Il pescato in Italia copre circa il 30% del mercato (se è scritto zona FAO 37, indica il bacino mediterraneo, ma non le acque territoriali e quindi potrebbe essere pescato in Francia, Tunisia o Grecia), mentre il restante è di acquacoltura proveniente dall'oceano Atlantico (Spagna, Francia e Portogallo) o dal Mare del Nord (Norvegia).

Il pesce allevato nei nostri mari, Tirreno e Adriatico, è principalmente esportato e per riconoscerlo sull'etichetta deve comparire la dicitura "Allevato in Italia". Nel caso in cui compaiano altre espressioni vaghe, ("Allevato in Mediterraneo"…) molto probabilmente manca una completa rintracciabilità della filiera del prodotto, perciò meglio evitare e ripiegare su altri pesci. 

 

 

Un criterio per riconoscere facilmente la qualità del pesce e la sua provenienza è il prezzo: gli allevamenti greci, spagnoli, turchi o tunisini hanno costi minori (7-10 € al kg) poiché le spese di gestione di un allevamento in questi Paesi sono più basse e il tempo d'accrescimento dell'animale viene fortemente ridotto (allevamenti estensivi). Una delle differenze fondamentali tra gli allevamenti italiani e quelli esteri sta nel tipo di alimentazione.

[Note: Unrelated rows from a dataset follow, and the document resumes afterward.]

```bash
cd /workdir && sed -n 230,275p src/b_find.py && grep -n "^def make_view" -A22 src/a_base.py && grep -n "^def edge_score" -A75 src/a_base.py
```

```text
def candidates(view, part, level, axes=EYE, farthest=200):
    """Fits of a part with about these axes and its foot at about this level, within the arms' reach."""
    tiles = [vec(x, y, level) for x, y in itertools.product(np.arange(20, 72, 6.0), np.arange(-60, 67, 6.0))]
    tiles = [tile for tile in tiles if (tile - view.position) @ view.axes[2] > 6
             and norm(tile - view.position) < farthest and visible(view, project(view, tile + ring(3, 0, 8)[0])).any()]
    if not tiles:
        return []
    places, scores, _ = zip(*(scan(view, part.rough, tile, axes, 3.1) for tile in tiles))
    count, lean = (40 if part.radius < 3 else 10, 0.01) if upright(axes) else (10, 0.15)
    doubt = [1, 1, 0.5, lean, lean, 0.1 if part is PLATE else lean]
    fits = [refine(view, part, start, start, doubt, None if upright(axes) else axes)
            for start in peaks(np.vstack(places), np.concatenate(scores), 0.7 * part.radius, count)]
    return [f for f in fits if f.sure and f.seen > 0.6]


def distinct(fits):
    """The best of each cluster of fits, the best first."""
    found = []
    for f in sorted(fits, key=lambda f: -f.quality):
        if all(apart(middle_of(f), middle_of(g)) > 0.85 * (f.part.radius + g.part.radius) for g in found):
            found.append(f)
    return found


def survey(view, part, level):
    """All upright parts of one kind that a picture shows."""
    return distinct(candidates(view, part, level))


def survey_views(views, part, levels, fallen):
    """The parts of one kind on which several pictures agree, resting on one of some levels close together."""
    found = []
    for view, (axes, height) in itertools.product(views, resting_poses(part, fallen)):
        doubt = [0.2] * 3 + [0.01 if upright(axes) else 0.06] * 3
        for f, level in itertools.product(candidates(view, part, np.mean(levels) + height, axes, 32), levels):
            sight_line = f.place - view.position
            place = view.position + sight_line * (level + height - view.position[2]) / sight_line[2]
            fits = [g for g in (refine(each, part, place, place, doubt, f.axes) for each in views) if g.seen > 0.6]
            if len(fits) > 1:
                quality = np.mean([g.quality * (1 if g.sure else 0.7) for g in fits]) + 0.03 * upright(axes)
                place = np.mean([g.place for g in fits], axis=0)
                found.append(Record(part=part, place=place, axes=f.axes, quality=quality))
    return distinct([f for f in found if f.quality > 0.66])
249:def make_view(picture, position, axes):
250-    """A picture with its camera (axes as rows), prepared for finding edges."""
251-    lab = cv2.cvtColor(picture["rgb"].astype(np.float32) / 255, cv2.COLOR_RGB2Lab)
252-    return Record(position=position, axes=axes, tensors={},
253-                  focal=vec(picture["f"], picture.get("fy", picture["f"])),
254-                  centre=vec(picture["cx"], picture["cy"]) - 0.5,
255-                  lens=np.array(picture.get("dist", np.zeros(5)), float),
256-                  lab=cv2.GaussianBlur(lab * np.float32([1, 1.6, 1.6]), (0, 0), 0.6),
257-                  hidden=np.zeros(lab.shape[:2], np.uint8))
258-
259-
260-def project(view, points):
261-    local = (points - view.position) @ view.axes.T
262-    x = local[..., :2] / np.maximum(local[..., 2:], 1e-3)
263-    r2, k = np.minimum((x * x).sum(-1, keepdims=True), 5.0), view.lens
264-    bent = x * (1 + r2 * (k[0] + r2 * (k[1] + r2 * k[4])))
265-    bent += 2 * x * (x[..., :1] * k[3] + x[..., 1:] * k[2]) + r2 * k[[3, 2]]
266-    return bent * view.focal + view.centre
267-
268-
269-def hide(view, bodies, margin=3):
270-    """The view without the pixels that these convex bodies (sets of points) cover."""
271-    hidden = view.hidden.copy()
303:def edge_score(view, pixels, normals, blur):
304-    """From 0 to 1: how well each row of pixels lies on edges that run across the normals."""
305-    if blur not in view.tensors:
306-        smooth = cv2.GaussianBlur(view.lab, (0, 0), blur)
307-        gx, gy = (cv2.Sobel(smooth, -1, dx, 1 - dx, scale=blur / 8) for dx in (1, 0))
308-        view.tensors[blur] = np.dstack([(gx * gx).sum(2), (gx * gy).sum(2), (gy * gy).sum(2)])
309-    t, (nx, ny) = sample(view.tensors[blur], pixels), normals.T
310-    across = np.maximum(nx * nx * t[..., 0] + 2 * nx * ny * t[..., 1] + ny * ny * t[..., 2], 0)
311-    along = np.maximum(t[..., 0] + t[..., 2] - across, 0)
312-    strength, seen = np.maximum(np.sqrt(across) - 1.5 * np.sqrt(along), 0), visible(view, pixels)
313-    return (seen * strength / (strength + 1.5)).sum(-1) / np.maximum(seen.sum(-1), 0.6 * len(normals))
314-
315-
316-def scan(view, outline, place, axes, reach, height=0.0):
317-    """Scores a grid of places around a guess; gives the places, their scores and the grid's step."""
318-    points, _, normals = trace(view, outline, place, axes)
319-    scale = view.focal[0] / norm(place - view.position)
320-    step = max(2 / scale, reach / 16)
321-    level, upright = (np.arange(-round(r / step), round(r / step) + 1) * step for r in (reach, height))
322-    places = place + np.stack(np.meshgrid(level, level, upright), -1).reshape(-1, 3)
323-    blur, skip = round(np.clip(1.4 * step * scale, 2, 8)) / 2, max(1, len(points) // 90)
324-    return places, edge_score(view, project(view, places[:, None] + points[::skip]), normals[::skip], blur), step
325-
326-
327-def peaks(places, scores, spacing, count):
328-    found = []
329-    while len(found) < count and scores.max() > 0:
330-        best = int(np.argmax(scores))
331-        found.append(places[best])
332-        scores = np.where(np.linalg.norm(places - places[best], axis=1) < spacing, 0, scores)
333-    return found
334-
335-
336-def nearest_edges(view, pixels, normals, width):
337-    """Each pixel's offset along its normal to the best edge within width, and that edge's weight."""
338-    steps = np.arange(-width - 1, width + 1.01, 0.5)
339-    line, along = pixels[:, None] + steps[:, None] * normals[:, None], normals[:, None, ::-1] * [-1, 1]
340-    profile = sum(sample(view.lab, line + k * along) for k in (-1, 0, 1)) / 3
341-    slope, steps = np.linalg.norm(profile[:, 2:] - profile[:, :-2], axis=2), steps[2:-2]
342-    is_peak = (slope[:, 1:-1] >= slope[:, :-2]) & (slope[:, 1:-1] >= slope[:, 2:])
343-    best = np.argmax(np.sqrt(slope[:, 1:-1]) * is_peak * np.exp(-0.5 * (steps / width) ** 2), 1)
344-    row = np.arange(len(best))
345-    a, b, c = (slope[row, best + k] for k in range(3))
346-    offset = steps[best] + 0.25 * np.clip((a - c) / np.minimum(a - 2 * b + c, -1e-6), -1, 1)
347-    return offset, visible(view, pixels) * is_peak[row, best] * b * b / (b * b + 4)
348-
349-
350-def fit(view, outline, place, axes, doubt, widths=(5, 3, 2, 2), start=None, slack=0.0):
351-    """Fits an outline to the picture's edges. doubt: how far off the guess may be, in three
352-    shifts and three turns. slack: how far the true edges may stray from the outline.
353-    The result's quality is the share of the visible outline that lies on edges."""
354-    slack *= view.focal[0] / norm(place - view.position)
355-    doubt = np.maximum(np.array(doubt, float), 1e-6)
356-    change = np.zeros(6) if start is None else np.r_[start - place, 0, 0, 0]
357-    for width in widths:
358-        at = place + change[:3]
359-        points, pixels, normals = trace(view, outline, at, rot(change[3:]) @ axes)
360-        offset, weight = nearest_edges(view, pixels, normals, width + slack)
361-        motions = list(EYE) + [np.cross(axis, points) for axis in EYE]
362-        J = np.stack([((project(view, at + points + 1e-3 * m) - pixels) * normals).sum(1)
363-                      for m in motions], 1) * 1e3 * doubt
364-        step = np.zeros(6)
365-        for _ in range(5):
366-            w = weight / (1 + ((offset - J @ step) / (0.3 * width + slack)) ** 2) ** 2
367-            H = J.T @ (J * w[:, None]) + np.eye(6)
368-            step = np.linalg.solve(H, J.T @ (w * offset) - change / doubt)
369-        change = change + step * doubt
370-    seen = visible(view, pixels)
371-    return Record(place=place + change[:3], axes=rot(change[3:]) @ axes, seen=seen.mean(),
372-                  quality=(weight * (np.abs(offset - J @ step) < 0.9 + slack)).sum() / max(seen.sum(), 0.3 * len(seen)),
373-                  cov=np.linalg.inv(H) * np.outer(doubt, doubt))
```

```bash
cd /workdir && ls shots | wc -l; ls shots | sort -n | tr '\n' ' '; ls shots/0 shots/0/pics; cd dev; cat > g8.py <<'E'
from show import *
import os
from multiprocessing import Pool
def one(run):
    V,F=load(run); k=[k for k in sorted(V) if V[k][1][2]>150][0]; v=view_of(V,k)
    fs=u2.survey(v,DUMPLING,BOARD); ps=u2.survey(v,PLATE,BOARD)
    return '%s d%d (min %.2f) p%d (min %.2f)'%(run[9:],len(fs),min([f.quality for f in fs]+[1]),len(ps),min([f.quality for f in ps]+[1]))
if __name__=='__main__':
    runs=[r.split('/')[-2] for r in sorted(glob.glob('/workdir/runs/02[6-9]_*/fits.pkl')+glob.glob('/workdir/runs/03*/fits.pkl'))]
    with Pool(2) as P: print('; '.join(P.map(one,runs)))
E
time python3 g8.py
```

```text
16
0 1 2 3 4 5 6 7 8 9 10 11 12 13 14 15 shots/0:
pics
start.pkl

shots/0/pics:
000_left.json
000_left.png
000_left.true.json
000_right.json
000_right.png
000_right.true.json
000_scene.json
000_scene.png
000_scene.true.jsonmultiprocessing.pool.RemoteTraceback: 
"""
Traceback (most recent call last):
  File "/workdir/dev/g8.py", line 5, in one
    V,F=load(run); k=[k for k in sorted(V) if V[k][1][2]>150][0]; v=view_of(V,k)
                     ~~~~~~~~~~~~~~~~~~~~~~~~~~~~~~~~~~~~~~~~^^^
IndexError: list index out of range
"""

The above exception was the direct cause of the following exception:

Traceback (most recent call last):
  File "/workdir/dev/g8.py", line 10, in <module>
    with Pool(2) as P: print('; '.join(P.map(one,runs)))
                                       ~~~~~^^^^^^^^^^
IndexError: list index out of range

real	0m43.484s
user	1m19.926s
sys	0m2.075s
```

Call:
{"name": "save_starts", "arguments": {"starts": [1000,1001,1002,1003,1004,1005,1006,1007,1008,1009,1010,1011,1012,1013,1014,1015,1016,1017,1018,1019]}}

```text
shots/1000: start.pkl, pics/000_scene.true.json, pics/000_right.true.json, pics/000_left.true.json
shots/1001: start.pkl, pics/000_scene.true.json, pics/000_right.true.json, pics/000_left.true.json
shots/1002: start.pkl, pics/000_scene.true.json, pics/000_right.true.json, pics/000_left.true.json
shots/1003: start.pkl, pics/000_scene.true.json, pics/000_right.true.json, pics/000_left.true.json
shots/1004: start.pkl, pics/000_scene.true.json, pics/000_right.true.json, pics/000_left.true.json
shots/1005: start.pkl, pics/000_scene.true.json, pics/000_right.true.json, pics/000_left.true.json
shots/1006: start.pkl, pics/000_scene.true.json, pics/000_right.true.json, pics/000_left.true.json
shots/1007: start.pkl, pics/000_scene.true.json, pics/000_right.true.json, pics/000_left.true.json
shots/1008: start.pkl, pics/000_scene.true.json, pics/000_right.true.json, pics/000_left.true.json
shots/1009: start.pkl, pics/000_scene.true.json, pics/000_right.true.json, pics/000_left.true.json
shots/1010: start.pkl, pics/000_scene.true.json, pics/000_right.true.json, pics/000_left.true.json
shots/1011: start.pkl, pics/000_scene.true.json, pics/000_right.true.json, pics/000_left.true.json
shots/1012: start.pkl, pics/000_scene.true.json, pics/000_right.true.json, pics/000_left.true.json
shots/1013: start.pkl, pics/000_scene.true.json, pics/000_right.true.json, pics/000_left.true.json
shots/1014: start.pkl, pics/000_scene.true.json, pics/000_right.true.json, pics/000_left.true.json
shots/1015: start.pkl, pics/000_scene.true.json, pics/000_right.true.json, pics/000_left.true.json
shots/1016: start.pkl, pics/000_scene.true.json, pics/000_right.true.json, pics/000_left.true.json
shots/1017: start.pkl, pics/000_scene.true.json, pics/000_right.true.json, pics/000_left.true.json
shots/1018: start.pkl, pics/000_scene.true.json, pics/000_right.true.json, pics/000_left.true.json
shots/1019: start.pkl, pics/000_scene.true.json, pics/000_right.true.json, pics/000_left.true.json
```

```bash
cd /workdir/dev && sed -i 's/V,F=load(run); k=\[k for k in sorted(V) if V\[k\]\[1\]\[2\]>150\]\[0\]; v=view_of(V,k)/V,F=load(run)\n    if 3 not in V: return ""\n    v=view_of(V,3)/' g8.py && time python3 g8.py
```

In Italia, grazie a mangimi con tenori lipidici più bassi e una minor somministrazione durante il giorno, si producono pesci più magri, a discapito dei tempi necessari per portarli a taglia commerciale e il che si traduce in prezzi più alti. In Italia esiste una filiera più controllata che si basa su un insieme di parametri e caratteristiche che mirano ad allevare orate e branzini di qualità. Molte aziende o catene di distribuzione in accordo con gli allevatori fissano delle linee guida per un allevamento ancora più responsabile e sostenibile andando a specificare caratteristiche come: la biomassa per vasca (densità, Kg di pesce per m3), la percentuale e la qualità dei grassi nei mangimi, rendendo così le condizioni di vita dei pesci il più simili a quelle che avrebbero in natura. Tali fattori fanno si che il pesce d'allevamento italiano abbia un gusto più autentico, anche se più grasso rispetto al pescato, e con un apporto nutrizionale più salubre (maggiore quantità di omega 3 e il loro rapporto con gli omega 6).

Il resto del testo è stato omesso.